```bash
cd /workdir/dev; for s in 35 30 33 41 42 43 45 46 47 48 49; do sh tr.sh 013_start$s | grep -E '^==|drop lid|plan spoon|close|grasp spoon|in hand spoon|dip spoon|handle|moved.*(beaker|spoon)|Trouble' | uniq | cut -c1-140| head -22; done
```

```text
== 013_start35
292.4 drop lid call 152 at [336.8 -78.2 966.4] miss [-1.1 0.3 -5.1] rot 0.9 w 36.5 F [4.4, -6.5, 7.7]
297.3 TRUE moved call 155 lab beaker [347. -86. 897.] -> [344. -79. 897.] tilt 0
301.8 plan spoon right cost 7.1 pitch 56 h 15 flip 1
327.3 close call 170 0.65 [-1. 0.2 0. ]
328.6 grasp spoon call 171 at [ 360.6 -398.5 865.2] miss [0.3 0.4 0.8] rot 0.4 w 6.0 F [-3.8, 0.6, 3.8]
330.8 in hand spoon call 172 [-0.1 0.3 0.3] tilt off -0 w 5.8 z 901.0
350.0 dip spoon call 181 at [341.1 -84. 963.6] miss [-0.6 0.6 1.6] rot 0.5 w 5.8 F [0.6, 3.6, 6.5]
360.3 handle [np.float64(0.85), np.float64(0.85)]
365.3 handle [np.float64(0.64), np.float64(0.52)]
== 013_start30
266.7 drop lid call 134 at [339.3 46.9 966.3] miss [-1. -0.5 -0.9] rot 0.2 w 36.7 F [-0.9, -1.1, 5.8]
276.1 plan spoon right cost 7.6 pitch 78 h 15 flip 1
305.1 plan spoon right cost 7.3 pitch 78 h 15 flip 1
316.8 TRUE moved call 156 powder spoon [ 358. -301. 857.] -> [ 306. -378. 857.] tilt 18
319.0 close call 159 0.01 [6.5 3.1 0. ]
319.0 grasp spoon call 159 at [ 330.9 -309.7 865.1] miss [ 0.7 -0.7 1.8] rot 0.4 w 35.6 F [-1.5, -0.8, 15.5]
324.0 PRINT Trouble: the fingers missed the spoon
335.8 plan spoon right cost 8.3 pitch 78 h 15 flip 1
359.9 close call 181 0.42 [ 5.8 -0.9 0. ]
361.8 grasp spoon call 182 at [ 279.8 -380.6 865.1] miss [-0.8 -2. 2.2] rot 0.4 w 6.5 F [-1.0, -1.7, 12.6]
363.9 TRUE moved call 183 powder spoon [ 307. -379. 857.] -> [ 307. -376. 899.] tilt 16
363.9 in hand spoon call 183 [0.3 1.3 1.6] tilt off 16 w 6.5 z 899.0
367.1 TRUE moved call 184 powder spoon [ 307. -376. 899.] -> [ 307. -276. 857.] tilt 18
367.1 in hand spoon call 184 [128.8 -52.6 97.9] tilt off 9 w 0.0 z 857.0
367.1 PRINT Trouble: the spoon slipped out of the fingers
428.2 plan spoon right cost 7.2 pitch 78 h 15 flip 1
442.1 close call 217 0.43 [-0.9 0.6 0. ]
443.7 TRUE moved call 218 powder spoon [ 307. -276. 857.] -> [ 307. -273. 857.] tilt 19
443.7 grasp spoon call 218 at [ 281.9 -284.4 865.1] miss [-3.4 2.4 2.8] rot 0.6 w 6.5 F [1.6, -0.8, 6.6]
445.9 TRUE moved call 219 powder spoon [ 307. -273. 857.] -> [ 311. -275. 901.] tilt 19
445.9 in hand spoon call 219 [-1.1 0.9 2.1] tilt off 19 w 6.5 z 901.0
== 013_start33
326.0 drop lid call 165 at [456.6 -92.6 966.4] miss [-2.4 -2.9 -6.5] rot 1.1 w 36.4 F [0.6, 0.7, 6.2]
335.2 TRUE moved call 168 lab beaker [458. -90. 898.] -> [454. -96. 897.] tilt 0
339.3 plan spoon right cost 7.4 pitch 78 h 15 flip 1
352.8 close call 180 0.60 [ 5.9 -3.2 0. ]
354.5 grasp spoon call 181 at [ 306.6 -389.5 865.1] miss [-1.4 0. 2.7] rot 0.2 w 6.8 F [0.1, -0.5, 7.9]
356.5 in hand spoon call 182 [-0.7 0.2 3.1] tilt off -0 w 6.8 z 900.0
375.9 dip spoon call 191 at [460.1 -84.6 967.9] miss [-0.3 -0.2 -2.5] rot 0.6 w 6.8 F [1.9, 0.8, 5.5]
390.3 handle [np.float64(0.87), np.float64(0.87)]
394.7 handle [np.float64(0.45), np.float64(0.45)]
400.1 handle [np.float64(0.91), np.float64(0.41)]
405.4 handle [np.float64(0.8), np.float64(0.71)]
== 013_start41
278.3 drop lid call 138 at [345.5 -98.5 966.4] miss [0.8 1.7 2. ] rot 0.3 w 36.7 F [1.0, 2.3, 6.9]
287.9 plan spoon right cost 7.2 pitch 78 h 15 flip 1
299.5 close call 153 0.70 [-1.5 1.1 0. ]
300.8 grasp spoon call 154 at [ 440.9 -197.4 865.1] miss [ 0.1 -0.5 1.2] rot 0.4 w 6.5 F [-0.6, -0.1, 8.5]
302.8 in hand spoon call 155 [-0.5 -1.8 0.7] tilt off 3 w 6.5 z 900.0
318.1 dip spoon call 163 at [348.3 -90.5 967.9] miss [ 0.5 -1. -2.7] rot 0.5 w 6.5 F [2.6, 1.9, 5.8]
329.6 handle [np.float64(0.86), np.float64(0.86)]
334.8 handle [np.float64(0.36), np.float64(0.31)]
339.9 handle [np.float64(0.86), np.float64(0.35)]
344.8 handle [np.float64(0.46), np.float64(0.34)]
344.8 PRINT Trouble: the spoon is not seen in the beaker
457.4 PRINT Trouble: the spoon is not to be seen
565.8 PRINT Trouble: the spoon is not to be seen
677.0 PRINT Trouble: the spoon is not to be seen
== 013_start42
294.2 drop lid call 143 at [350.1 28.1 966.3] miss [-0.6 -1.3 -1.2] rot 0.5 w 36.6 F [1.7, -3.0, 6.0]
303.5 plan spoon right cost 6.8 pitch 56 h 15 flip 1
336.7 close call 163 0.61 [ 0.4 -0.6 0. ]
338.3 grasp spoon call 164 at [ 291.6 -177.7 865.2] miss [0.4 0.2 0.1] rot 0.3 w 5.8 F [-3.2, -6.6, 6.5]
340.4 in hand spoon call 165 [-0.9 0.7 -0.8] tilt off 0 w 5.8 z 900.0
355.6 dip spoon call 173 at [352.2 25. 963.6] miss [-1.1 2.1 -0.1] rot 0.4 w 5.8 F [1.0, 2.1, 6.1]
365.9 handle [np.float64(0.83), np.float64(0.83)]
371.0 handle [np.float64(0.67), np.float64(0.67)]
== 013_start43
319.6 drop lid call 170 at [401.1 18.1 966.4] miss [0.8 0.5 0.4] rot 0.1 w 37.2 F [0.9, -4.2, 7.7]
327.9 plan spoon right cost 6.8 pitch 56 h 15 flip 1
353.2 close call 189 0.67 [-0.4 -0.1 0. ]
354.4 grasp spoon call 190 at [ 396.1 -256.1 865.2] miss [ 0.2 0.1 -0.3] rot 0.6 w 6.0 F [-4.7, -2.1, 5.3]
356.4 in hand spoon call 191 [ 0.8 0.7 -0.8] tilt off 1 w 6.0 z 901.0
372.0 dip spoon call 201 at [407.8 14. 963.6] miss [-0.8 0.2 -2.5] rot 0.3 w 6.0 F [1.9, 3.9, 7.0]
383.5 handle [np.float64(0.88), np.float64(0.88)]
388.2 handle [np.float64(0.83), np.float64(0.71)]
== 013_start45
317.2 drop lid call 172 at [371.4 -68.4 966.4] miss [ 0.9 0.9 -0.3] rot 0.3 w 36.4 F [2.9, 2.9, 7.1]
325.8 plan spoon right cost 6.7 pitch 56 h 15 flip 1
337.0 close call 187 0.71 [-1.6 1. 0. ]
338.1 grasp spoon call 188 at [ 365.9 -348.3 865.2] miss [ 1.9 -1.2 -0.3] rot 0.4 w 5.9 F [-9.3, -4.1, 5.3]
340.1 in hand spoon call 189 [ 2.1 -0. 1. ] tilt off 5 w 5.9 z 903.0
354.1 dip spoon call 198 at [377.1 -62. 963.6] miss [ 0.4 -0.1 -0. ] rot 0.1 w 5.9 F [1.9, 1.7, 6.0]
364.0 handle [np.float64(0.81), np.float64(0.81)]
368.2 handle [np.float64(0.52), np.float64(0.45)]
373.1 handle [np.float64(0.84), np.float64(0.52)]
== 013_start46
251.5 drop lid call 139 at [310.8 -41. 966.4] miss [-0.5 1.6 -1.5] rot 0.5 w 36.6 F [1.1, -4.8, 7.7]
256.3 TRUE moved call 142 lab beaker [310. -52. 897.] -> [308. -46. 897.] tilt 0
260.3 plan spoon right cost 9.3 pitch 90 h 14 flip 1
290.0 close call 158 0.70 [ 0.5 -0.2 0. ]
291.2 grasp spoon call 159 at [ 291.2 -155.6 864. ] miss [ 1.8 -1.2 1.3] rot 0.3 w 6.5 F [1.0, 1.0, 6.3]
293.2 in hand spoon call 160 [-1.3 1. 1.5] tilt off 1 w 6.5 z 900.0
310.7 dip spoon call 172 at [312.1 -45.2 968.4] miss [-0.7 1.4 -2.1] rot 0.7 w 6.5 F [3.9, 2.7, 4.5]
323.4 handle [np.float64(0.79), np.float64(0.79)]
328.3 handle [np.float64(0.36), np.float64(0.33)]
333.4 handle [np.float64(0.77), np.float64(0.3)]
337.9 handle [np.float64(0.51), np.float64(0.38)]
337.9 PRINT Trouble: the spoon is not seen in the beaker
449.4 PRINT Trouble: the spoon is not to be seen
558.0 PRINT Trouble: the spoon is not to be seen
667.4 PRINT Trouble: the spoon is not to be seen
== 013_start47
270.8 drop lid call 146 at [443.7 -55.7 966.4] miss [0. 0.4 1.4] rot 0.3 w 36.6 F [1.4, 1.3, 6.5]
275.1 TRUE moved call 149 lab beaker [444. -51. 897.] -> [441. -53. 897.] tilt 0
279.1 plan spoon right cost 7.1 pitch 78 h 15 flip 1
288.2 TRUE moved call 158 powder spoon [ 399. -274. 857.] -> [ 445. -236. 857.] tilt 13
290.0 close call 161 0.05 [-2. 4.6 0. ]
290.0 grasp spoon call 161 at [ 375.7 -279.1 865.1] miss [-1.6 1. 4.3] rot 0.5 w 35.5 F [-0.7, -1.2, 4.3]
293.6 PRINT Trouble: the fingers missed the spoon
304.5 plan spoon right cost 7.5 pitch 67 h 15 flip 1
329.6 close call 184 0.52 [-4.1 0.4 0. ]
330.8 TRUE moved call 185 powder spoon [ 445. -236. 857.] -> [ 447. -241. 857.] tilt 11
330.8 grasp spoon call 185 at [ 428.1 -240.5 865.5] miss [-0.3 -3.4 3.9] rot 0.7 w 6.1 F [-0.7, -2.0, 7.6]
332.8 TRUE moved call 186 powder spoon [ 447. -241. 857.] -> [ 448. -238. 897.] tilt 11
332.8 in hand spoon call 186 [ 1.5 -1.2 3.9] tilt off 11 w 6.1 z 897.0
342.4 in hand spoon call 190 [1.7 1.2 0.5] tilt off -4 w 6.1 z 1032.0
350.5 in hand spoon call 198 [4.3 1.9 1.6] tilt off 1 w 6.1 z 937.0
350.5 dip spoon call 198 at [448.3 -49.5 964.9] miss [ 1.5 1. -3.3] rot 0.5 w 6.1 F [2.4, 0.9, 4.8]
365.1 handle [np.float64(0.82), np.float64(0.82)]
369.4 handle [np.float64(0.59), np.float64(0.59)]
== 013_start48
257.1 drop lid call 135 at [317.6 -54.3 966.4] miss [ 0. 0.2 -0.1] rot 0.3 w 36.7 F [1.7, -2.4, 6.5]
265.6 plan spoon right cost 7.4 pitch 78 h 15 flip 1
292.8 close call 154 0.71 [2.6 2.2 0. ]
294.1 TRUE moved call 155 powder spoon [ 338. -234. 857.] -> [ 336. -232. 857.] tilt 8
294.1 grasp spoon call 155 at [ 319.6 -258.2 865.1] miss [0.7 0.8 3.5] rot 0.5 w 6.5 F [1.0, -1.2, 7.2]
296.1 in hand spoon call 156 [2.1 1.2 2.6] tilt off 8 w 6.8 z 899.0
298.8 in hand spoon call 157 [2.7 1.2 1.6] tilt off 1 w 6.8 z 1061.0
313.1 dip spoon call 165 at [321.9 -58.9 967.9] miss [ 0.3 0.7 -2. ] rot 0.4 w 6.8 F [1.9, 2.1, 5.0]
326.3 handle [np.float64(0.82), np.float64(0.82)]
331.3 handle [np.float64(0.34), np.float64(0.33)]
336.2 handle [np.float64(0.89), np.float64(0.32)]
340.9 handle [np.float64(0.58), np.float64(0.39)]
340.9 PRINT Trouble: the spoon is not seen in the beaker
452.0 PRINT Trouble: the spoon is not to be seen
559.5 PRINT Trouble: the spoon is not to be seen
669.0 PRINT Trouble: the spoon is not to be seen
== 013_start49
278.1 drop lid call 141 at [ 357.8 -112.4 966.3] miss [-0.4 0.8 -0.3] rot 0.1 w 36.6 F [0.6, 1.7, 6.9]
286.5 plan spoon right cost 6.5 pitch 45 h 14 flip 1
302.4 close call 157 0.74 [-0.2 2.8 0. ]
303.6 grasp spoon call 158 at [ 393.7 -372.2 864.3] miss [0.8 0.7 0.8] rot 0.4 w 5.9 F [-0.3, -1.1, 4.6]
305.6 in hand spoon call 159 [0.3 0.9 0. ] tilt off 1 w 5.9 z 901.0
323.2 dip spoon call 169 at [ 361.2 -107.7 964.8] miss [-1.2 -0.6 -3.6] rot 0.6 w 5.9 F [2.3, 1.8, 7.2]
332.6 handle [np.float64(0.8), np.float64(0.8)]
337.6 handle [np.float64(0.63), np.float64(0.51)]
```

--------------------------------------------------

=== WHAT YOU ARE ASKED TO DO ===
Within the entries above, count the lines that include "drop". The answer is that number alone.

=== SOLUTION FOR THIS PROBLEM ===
12